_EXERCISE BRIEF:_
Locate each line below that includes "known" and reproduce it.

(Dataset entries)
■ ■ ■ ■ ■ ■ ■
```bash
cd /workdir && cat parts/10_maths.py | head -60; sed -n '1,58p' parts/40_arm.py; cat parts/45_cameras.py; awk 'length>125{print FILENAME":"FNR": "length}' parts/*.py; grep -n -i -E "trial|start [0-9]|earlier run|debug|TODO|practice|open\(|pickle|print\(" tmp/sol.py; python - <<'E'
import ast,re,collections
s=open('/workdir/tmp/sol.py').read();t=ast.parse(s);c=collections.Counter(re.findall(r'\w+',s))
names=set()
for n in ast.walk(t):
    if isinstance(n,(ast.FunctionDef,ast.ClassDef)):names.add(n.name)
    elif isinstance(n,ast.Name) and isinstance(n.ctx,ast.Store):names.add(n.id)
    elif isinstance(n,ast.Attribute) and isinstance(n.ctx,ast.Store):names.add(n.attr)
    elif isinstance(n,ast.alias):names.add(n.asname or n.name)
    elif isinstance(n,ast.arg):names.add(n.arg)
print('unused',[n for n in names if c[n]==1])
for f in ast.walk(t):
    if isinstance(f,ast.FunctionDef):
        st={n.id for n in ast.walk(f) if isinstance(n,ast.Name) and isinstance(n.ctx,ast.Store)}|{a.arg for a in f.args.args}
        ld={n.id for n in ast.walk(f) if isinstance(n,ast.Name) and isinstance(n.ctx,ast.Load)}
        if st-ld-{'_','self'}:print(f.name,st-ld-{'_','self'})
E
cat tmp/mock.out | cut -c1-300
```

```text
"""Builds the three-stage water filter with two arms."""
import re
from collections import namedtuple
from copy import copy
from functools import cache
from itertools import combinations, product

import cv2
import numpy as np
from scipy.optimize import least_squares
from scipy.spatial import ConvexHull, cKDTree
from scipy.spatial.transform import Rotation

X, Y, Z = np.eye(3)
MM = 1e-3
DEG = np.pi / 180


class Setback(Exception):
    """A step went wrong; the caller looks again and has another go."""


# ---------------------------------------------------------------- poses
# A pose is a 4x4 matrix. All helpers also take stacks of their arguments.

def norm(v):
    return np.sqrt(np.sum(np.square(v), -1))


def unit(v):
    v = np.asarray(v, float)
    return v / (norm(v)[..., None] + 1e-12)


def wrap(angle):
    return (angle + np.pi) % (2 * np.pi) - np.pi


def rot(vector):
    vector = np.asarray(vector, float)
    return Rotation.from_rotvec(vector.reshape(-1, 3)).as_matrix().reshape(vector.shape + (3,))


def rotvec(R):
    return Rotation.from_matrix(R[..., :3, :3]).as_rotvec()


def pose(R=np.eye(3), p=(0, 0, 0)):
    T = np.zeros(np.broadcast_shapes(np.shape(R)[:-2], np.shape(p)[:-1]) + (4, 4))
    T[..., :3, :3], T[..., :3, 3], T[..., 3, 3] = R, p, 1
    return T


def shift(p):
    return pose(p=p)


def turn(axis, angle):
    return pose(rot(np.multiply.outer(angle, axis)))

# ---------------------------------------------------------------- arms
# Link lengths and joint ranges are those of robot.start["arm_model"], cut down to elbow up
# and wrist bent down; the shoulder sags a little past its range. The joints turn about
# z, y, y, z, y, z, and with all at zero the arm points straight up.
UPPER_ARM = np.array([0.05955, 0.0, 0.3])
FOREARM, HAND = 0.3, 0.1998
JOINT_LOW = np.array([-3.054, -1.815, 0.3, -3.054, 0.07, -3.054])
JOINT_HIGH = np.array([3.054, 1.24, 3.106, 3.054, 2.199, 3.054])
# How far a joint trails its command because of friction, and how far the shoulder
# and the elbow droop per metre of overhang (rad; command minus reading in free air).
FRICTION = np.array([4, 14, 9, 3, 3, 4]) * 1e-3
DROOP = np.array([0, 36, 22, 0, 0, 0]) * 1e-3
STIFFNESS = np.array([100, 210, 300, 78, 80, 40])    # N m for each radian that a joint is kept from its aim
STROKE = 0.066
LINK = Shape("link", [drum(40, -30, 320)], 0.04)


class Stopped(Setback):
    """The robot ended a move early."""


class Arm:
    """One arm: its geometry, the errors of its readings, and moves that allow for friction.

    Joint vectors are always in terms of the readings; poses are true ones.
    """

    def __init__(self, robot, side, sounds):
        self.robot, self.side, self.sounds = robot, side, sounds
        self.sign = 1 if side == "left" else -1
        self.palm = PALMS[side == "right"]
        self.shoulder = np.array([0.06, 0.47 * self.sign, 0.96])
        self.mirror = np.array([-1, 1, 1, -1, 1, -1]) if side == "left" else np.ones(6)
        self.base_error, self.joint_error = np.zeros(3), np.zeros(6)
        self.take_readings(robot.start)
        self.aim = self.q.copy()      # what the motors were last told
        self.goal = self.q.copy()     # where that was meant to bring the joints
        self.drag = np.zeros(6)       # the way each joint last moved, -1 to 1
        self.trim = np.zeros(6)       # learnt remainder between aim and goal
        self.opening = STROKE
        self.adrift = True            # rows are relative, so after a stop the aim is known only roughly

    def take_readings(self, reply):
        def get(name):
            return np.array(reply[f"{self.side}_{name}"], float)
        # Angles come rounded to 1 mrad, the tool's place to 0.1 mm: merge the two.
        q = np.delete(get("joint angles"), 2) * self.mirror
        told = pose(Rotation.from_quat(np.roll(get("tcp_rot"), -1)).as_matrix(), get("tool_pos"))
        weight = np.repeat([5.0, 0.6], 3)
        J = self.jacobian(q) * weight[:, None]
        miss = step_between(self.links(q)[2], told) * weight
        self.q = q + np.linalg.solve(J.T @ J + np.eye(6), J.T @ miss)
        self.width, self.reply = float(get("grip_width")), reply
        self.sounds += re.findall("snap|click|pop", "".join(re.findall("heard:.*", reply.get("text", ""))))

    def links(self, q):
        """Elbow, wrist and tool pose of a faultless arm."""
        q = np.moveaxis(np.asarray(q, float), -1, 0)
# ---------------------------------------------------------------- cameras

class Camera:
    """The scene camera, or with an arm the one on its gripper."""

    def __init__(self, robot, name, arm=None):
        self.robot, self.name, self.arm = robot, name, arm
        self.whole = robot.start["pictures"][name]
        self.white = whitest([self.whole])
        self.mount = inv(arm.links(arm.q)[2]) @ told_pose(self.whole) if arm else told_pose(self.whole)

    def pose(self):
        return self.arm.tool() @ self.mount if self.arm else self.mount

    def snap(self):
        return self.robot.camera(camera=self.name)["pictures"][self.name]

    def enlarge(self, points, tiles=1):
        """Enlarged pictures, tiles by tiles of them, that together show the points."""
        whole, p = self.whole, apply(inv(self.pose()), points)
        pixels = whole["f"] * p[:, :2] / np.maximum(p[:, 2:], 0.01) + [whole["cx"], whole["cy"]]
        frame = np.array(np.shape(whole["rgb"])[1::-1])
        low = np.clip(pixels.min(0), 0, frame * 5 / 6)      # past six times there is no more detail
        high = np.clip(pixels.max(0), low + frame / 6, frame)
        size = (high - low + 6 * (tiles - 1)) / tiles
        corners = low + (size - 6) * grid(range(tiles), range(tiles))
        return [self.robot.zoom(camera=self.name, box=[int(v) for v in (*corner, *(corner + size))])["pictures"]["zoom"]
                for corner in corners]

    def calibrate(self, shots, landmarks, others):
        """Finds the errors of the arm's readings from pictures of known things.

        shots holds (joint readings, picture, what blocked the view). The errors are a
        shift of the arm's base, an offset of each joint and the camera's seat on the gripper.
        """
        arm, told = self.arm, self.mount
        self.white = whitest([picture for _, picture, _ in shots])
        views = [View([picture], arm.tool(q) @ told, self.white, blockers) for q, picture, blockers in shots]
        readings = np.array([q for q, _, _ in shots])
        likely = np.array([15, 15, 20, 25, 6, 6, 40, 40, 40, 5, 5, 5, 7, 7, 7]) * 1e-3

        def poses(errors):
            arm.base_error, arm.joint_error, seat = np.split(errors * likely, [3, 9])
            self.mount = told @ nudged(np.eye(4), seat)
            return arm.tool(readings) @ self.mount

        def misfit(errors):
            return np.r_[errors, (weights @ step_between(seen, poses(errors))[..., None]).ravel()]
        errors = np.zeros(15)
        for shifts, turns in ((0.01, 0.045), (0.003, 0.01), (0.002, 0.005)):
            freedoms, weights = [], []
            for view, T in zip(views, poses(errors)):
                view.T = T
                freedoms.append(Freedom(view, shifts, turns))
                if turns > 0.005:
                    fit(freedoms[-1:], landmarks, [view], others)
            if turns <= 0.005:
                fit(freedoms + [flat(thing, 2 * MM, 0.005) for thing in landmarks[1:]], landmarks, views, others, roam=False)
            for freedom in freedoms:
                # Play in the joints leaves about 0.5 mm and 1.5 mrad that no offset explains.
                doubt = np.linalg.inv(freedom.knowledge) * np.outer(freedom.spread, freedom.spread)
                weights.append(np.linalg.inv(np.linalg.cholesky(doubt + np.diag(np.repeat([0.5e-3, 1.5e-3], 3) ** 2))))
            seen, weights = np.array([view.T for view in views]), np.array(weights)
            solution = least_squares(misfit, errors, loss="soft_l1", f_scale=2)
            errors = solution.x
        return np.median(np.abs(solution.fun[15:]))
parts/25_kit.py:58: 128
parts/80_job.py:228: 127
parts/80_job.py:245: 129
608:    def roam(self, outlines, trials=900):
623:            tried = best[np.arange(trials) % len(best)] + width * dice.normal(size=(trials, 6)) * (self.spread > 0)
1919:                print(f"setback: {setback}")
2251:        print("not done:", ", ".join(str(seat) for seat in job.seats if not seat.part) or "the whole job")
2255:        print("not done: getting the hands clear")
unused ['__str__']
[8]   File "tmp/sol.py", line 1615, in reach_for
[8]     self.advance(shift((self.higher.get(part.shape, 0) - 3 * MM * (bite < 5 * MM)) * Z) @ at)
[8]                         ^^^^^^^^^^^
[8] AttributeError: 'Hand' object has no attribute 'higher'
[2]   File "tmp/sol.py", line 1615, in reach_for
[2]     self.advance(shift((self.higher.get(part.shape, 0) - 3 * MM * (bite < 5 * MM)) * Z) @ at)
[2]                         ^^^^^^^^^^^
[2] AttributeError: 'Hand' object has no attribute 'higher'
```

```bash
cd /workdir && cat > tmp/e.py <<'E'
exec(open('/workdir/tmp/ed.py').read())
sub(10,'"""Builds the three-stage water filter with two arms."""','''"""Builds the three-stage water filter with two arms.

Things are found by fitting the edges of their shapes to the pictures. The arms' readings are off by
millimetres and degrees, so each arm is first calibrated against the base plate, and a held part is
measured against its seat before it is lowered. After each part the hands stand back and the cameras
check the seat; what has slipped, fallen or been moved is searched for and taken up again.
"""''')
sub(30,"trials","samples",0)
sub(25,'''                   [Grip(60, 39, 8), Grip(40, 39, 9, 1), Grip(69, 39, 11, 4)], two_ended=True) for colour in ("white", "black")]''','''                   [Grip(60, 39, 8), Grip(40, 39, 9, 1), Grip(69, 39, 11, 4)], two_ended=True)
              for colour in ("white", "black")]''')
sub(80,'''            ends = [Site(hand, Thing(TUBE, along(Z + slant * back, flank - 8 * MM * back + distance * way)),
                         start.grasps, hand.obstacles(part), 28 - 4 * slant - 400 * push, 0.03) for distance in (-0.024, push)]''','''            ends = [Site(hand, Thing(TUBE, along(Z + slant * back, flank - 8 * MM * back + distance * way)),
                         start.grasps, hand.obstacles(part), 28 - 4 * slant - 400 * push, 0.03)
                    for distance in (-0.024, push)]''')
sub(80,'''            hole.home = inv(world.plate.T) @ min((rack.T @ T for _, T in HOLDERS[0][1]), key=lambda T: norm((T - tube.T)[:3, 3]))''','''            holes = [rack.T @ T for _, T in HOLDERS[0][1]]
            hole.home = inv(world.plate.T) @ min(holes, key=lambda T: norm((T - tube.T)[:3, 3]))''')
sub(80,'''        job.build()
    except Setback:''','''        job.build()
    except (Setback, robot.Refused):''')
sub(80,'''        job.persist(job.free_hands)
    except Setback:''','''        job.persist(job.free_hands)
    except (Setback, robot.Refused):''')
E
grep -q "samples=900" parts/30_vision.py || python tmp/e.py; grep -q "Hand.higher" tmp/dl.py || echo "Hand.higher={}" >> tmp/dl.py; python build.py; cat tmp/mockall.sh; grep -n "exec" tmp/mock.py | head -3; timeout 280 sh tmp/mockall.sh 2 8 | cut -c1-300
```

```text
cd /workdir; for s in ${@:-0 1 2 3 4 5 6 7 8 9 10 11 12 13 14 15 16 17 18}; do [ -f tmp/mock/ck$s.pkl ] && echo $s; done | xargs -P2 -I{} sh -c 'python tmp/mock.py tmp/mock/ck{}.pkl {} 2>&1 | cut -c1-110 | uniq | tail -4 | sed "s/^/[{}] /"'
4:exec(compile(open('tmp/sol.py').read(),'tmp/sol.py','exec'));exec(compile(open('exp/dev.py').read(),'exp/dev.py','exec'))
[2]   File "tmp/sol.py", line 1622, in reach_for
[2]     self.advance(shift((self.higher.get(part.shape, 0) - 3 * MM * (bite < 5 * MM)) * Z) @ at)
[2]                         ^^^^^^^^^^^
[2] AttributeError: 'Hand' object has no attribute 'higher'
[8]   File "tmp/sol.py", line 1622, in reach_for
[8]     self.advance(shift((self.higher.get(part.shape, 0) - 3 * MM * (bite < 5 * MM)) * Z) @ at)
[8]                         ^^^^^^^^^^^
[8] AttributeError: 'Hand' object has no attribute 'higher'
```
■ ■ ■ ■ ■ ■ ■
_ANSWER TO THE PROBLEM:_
        self.adrift = True            # rows are relative, so after a stop the aim is known only roughly
        """Finds the errors of the arm's readings from pictures of known things.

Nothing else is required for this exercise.